Para o ministro das Infraestruturas não há dúvidas de que «o tempo das autoestradas terminou» com todo este investimento na ferrovia nacional. Pedro Nuno Santos defende que «a ferrovia é hoje uma prioridade europeia, mas em Portugal não temos o melhor histórico». «Durante décadas achou-se que a ferrovia era passado. Mas o que torna mais estranha esta falta de aposta nacional são as mais-valias que a ferrovia pode dar», disse ainda o governante que não tem dúvidas que «a substituição do automóvel permitirá ao país ficar menos dependente das importações. A ferrovia dá um contributo muito considerável». Para já, as prioridades nesta área passam pelas ligações Porto-Lisboa e Porto-Vigo.

Investimentos para energia mais que triplicam

O documento não esquece o setor da energia para o qual estão alocadas verbas no valor de 13.060 milhões de euros – na versão anterior do plano o valor era de ‘apenas’ 4.930 milhões. «Para a transição energética vai o maior valor, metade de todo o investimento afeto ao Ministério do Ambiente e Ação Climática, que ascende a 26 mil milhões de euros. O sistema eletroprodutor é aquele que tem as metas mais ambiciosas. Para sermos neutros em emissões carbónicas em 2050 temos que ter emissões zero na energia e transportes», explicou o ministro do Ambiente, Matos Fernandes. O governante diz ainda que, neste setor, «o investimento público representa muito pouco, menos de 10%, e a larga maioria são investimentos das empresas».
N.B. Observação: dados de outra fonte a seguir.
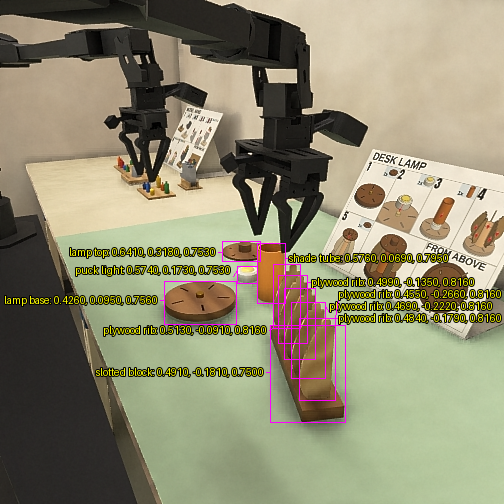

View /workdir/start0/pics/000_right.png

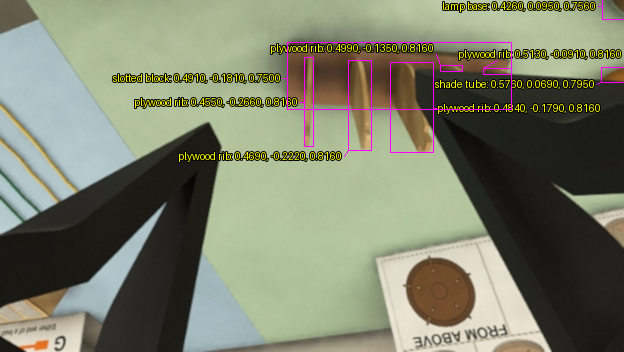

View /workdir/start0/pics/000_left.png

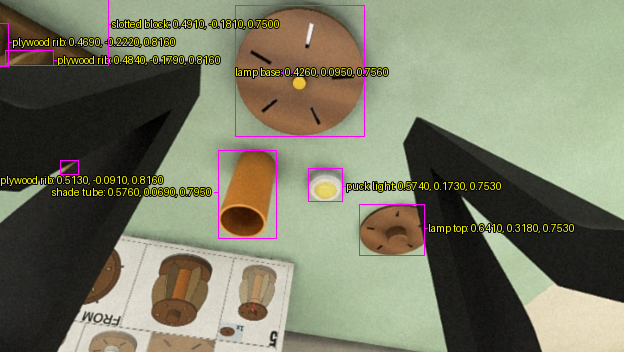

Dos 13 mil milhões, 724 milhões serão provenientes de investimento público e 12.336 milhões de euros, investimento privado. A promoção da produção de gases renováveis e combustíveis renováveis bem como o projeto Industrial de produção de hidrogénio verde em Sines são alguns dos projetos.

Regadio com 750 milhões

Já para o regadio, o PNI prevê 750 milhões de euros com o principal objetivo de aumentar a área regada e revitalizar as infraestruturas existentes. A garantia foi dada pela ministra da Agricultura, que precisou que, do montante global, 400 milhões de euros são destinados ao aumento da área regada e 350 milhões de euros à revitalização do regadio existente.